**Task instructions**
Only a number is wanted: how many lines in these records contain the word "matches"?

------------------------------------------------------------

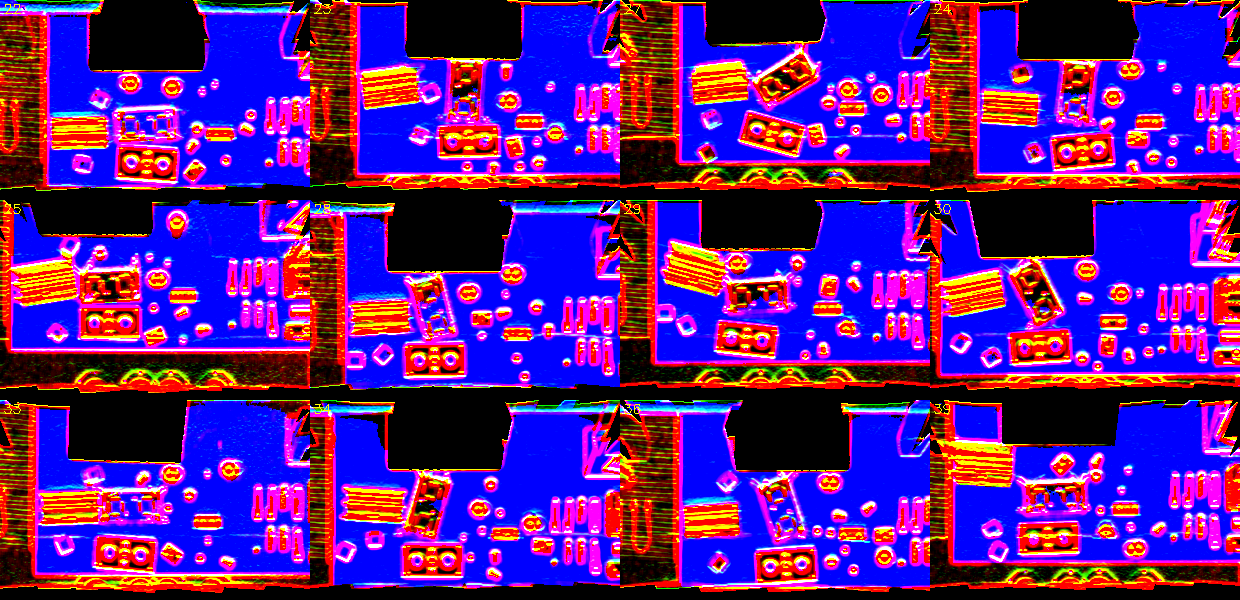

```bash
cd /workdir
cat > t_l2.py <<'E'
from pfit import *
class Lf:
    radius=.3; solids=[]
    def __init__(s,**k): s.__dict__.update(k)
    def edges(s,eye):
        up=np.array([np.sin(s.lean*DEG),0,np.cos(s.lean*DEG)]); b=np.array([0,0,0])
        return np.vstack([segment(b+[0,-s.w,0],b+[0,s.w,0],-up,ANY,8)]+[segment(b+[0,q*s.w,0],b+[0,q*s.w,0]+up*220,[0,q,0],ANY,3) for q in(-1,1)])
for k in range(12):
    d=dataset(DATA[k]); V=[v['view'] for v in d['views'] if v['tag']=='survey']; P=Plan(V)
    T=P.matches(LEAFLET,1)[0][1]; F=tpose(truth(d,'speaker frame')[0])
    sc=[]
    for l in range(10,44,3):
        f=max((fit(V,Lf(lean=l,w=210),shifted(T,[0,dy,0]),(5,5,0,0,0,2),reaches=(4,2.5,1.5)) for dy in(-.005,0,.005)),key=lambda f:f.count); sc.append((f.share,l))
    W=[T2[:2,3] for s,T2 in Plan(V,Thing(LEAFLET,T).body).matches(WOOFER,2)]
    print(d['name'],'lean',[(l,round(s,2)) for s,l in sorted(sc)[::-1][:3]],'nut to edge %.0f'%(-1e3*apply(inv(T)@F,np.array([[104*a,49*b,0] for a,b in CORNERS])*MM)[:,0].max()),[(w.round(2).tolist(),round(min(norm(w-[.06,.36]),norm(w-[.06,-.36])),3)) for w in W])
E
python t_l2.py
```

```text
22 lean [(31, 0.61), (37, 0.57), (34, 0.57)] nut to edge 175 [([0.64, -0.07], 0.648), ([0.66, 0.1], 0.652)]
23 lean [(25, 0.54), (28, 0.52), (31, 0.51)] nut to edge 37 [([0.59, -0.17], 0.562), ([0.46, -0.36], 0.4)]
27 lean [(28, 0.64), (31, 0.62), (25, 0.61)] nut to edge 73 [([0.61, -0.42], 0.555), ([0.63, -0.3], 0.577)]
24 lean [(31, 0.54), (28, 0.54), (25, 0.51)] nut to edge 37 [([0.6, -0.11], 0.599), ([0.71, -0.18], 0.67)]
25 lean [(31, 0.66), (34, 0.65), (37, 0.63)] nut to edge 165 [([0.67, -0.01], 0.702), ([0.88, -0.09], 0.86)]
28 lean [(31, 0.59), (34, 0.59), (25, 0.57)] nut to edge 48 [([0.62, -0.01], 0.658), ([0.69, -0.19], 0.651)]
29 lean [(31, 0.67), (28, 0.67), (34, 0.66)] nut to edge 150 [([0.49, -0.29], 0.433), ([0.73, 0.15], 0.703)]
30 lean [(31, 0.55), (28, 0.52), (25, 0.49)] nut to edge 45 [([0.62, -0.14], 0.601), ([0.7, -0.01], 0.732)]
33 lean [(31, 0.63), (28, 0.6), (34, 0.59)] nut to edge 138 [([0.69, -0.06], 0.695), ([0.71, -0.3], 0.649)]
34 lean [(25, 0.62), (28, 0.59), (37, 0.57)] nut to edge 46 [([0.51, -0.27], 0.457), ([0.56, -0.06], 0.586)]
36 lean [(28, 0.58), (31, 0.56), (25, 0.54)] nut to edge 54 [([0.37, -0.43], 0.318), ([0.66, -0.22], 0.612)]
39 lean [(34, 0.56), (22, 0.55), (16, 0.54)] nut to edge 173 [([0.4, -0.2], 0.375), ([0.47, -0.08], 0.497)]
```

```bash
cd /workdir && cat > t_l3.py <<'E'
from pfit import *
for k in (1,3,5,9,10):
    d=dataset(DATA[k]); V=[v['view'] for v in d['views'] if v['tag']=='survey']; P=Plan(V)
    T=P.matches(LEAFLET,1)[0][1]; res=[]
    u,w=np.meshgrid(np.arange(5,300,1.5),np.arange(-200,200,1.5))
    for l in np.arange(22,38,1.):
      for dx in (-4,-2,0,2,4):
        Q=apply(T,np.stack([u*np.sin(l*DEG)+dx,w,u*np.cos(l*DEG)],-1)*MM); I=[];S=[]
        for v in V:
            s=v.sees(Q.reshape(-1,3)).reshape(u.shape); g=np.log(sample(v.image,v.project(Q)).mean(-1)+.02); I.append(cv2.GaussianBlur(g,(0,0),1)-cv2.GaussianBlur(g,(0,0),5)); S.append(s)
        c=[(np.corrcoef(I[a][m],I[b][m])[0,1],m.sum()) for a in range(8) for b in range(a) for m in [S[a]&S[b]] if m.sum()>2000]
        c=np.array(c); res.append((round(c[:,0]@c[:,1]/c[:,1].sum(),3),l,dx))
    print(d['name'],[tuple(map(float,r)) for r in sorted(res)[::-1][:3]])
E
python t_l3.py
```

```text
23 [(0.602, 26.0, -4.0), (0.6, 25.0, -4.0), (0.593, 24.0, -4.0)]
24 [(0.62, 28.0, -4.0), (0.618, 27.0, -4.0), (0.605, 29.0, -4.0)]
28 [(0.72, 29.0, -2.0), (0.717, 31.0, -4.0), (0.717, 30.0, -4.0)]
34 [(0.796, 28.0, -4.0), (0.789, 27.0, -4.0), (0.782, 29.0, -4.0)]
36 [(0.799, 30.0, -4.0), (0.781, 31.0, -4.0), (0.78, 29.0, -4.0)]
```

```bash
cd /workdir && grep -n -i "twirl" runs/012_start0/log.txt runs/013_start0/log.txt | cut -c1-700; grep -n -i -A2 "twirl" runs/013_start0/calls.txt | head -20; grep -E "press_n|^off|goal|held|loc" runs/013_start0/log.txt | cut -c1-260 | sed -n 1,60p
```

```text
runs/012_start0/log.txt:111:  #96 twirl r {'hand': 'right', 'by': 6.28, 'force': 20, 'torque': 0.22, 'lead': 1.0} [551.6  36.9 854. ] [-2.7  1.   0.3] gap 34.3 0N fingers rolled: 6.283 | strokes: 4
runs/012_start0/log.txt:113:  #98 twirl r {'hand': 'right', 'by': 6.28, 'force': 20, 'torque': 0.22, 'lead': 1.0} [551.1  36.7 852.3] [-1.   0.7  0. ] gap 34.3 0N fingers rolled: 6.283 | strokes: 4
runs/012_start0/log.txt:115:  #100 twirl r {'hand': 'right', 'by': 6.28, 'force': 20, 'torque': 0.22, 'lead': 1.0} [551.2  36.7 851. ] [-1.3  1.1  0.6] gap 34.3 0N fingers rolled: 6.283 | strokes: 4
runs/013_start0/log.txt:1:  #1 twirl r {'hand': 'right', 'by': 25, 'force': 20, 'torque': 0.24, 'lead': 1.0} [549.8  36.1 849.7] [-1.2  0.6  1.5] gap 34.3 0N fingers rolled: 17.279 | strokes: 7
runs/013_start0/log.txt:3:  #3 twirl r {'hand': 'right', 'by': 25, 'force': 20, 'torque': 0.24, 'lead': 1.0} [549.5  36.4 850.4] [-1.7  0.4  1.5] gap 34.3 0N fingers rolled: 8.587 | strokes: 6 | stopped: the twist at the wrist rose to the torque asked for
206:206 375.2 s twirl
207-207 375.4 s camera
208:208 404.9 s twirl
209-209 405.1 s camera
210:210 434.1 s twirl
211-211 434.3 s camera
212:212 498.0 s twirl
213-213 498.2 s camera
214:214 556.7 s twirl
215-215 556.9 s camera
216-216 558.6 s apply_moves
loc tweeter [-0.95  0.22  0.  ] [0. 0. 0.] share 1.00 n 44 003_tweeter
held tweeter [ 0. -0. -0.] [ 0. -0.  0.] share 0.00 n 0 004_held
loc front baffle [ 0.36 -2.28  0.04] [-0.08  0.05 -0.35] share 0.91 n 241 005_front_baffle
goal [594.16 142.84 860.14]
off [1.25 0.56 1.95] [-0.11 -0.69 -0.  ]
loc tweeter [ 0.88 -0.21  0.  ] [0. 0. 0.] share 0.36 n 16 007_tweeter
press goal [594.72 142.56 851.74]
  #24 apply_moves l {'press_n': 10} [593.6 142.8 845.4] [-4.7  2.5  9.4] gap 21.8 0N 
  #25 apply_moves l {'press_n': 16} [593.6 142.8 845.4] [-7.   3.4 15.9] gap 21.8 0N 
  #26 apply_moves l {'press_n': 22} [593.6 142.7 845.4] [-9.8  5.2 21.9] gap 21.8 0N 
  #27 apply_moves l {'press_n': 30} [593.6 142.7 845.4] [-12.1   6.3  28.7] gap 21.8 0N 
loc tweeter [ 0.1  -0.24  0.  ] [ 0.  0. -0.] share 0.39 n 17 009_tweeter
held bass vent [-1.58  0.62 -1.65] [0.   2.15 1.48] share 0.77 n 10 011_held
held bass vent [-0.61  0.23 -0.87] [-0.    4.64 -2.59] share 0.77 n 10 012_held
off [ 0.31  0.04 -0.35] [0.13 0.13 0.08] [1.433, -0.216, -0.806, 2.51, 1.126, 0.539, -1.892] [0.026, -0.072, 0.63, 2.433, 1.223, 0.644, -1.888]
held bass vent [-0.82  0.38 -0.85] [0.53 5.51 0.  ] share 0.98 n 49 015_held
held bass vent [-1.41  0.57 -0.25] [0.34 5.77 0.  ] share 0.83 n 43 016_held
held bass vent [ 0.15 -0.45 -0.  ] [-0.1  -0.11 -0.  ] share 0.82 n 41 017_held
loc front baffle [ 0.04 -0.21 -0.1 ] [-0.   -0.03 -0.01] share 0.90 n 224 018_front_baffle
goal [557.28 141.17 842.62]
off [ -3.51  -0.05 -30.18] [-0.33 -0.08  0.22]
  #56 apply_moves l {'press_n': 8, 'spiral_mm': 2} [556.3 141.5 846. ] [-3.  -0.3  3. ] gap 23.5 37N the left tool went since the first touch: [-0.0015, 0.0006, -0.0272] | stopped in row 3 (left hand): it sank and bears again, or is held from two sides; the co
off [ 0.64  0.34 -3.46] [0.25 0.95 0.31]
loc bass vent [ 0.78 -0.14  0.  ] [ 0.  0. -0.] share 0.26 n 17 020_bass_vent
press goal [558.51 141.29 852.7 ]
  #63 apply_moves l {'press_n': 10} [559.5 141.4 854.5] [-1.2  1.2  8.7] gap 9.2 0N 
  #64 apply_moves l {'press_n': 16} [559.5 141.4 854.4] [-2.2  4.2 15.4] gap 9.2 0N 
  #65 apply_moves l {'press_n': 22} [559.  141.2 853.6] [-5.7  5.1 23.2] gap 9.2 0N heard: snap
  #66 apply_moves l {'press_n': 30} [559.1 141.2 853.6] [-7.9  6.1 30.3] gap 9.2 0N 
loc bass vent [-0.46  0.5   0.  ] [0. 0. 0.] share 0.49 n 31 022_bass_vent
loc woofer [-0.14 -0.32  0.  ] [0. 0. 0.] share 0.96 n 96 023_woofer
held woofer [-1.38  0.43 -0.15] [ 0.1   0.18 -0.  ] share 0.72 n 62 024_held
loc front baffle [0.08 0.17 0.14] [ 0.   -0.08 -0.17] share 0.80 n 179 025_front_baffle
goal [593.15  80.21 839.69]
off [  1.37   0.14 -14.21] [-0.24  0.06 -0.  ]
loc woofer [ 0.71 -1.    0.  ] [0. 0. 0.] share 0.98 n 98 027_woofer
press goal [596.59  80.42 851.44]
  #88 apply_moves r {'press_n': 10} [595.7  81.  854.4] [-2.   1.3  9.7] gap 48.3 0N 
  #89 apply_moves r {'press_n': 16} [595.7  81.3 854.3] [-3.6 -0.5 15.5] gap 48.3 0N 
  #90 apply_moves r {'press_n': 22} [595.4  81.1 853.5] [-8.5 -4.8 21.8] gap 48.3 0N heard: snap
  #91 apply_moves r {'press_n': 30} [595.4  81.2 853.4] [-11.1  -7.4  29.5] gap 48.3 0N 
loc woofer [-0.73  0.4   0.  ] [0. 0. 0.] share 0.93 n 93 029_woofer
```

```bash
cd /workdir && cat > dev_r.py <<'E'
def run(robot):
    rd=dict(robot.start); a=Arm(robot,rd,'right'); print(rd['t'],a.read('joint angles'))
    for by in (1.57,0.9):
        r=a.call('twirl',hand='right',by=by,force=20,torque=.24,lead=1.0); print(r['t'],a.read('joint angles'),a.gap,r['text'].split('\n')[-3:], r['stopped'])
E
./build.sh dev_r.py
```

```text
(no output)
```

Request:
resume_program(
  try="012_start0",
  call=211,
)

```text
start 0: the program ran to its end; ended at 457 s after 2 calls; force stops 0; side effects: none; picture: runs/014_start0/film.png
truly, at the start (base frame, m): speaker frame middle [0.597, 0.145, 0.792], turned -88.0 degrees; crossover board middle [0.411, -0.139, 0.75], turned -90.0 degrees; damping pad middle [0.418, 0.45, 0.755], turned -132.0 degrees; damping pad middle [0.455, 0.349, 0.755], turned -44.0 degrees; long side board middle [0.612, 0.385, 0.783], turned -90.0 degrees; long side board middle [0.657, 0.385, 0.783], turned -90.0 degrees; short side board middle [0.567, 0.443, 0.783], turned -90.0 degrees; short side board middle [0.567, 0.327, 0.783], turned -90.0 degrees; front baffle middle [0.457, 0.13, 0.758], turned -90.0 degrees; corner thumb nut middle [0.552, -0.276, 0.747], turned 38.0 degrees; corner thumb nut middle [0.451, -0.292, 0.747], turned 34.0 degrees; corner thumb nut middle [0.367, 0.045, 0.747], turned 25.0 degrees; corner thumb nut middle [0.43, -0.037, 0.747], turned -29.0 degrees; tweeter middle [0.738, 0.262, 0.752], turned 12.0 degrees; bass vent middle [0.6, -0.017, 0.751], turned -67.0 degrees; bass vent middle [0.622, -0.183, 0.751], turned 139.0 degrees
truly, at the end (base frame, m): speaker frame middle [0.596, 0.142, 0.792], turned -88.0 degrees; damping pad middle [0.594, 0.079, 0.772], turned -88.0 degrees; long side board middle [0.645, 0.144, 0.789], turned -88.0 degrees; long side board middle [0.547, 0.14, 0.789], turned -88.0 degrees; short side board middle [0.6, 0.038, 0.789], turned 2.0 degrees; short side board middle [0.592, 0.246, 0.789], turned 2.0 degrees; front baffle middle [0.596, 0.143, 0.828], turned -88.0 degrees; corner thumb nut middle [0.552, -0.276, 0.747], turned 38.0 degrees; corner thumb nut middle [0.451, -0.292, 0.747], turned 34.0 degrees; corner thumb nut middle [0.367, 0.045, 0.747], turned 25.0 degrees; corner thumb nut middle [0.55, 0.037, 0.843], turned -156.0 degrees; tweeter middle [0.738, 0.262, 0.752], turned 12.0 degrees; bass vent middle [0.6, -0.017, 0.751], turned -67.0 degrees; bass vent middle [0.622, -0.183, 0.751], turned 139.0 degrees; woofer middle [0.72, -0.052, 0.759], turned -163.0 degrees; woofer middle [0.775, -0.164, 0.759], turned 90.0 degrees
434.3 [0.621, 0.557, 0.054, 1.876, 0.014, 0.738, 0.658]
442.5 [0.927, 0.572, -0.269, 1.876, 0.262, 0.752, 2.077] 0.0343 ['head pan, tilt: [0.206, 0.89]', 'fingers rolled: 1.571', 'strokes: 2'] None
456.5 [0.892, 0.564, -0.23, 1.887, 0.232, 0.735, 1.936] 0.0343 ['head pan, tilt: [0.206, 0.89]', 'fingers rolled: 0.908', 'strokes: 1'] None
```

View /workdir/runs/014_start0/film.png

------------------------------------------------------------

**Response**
3